The NZ Superannuation Fund (NZS) has slightly lifted both long-term outperformance and risk expectations in its latest ‘reference portfolio’ review while removing an explicit emerging markets benchmark from the process.
Following the five-yearly refresh of reference portfolio assumptions in 2020, the NZS raised its forecast cash outperformance to 2.8 per cent – or just 0.1 per cent higher than plotted in the 2015 review. At the same time, the expected reference portfolio volatility levels jumped to 13.8 per cent in the 2020 report, compared to 13.5 per cent in 2015 and 13.2 per cent in the 2010 analysis.
Despite the gentle incline in risk and return for the reference portfolio – which serves as both a triangulation point for NZS alpha-generating activities and “a governance benchmark” – expected long-term nominal returns for the notional passive asset mix fell from 8.5 per cent in 2010 to 6.8 per cent by 2020. In 2010, NZS forecast a 7.7 per cent long-run performance for the reference portfolio.
As well as the usual tweaks to asset class return assumptions, the 2020 version of the reference portfolio drops the specific emerging markets equities component of previous years.
“We retained the asset allocation of 80% to growth assets and 20% to income assets, and the 100% foreign currency hedge ratio,” the NZS report says. “The main change from the 2015 review was the decision to combine developed and emerging market equities into a single building block, global equities.”
However, the fund also made some technical adjustments to the underlying index measures used in the reference portfolio design.
“We deviated from the 2015 review in choosing to assign weights to each asset class based on widely used liquid market index weights rather than the full investable market,” the NZS review says. “This is because we considered our practical ability to invest the Reference Portfolio efficiently more important than getting access to the full investable market.”
While the review confirmed the reference portfolio exposure to NZ shares of 5 per cent remained appropriate (although the NZX represents just 0.12 per cent of global equity markets), the fund dithered on its currency hedging policy.
The report says NZ dollar dynamics have changed in the last decade with the historical positive returns from hedging falling significantly an expected stronger correlation of the Kiwi to global equities reducing diversification benefits.

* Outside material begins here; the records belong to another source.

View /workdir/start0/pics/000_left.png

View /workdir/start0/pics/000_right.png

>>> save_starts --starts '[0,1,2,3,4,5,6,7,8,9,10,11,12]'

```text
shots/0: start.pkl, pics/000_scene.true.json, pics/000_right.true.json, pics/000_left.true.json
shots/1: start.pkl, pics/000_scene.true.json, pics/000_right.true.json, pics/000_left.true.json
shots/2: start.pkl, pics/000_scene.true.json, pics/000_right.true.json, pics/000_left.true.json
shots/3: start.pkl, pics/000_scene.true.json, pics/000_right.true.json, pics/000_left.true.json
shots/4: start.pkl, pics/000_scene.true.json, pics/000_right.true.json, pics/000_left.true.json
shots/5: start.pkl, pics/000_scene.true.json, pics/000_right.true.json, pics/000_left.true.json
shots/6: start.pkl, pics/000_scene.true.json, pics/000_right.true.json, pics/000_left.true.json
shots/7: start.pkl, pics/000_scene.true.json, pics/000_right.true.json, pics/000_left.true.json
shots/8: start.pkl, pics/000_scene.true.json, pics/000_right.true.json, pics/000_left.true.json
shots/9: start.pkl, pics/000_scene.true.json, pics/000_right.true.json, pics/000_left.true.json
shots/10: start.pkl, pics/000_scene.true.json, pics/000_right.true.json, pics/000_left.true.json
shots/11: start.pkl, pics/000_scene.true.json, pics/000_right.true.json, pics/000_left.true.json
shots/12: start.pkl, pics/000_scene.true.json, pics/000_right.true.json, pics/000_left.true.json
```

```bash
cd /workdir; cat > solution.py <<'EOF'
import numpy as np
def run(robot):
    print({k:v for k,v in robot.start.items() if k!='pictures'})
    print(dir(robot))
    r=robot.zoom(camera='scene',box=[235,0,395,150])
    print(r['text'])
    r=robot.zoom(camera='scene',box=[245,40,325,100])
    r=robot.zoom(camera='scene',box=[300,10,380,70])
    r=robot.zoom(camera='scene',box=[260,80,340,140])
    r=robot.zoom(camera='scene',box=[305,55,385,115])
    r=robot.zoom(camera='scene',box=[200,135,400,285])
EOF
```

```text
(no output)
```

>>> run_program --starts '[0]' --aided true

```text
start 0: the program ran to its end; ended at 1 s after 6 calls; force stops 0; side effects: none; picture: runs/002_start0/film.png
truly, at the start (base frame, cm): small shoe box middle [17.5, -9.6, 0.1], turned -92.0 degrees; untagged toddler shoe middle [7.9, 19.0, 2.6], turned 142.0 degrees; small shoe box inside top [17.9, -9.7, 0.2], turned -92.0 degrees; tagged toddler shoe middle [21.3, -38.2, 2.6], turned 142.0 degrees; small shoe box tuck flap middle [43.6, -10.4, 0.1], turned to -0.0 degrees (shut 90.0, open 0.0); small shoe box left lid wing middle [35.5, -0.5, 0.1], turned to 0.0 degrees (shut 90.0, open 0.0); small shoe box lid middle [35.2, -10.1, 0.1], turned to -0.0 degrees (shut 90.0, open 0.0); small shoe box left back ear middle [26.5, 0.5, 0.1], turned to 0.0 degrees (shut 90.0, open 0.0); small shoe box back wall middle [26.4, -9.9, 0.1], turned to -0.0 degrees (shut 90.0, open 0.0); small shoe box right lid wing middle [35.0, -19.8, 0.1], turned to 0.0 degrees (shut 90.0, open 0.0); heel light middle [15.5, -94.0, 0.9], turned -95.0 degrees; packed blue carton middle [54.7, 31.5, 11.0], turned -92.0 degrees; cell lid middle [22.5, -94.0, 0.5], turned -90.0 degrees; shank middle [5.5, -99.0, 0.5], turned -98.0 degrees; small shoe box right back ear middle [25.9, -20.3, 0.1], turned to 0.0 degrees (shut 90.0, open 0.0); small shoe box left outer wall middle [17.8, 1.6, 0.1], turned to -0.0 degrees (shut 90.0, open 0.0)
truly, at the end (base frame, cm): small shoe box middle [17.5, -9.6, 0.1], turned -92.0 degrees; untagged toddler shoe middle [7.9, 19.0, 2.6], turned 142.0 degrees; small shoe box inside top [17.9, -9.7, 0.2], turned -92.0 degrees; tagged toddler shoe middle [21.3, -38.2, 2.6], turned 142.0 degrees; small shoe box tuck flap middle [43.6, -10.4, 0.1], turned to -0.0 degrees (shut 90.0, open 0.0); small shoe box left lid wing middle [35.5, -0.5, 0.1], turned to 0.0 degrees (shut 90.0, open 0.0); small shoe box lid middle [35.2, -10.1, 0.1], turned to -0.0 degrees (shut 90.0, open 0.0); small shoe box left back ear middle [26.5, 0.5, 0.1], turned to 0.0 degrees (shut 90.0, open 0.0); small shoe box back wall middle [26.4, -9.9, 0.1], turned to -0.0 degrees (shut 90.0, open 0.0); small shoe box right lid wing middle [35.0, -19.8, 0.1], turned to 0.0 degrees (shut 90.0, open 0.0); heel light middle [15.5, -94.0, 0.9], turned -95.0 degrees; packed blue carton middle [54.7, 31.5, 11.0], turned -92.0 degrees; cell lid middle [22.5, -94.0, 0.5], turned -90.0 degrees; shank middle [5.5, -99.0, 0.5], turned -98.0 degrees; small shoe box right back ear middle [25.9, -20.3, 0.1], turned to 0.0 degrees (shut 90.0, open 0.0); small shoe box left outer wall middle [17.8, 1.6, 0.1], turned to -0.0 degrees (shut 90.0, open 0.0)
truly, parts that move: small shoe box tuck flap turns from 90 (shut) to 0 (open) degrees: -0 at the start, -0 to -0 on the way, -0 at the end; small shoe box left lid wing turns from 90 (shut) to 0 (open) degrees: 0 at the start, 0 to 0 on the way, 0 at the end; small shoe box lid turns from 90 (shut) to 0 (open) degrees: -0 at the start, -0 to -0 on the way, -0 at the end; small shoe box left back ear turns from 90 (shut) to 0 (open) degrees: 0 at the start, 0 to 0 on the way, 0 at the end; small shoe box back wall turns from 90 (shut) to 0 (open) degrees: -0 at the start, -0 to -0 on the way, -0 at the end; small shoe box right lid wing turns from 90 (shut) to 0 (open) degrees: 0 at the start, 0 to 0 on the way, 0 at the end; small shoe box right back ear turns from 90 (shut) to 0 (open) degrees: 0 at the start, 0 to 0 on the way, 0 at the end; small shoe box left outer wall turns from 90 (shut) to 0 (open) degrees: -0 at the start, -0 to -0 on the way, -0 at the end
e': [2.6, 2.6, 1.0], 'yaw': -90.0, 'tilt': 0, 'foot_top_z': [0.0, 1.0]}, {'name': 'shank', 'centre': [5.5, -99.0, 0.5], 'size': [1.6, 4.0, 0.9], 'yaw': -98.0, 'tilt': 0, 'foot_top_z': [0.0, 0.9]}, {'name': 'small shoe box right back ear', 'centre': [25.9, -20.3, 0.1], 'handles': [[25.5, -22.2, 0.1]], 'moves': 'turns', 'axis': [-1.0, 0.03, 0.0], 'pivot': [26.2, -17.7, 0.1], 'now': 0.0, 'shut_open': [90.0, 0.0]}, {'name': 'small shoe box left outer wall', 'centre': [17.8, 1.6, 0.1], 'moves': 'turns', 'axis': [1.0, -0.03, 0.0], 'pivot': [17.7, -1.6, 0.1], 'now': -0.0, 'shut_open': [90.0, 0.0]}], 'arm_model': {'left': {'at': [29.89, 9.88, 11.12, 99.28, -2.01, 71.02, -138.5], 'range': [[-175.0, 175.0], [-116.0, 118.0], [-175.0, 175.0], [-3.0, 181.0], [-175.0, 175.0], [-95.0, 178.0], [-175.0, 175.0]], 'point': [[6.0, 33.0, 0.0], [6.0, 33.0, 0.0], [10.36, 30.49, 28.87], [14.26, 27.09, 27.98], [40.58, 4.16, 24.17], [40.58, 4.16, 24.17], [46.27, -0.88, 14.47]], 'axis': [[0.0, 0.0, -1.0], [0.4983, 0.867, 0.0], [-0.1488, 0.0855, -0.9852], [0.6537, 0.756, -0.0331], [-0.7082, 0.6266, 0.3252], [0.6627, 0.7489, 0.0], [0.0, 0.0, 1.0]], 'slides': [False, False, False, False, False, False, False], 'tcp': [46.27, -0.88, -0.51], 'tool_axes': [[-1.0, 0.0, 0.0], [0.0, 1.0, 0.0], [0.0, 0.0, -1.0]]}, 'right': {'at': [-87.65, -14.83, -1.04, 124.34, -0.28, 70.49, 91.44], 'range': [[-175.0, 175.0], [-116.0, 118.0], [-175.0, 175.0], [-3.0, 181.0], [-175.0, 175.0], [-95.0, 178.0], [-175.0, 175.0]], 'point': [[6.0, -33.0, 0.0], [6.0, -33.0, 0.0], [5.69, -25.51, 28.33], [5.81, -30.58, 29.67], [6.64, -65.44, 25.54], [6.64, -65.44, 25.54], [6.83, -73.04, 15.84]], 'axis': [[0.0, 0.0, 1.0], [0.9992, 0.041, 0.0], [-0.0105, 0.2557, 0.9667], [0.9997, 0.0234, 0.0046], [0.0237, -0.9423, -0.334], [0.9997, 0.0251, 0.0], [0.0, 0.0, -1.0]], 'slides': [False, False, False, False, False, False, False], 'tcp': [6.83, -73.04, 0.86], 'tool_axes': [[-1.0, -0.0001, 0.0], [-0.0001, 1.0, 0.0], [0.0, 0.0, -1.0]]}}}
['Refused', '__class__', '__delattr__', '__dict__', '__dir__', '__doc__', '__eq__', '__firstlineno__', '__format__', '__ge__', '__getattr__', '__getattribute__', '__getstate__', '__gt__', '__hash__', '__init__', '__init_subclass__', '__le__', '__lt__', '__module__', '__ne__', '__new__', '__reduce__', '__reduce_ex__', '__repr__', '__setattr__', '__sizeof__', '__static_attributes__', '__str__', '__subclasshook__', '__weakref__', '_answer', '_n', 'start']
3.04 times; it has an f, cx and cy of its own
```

“In 2020 we expect the equilibrium NZD risk premium to be less than the historical average,” the NZS says.
“… on balance, our model assumptions in the 2020 review were slightly less supportive of being fully hedged than in the 2015 review. Despite this, our modelling shows that the hedge ratio that maximises return is 100%, and that using long-term risk, the optimal hedge ratio lies in the range of 90-100%. Consequently we decided to retain a fully hedged Reference Portfolio.”
The review further ruled out including inflation-hedging strategies and commodities exposure in the reference portfolio.
“Our view is that while commodity futures attract a risk premium, this premium is low relative to the volatility of the asset class, largely derives from rebalancing and is thus not a passive source of return,” the report says. “Moreover, long commodity futures (in which we agree to buy the commodity at some future date) could be inconsistent with our Climate Change Investment Strategy, given that the most-tracked commodity futures indices are heavily exposed to energy.”
Stephen Gilmore, NZS chief investment officer, says in the report that the reference portfolio is an “alternative portfolio to the actual portfolio the Fund invests in and is designed with the Fund’s objective and mandate in mind”.
“In practice, it comprises just over half of our actual portfolio, with our active investment strategies making up the balance.”
The now almost $54 billion fund has returned (after costs but before tax) an average 10.1 per cent since inception in 2003, adding $8.5 billion above the reference portfolio.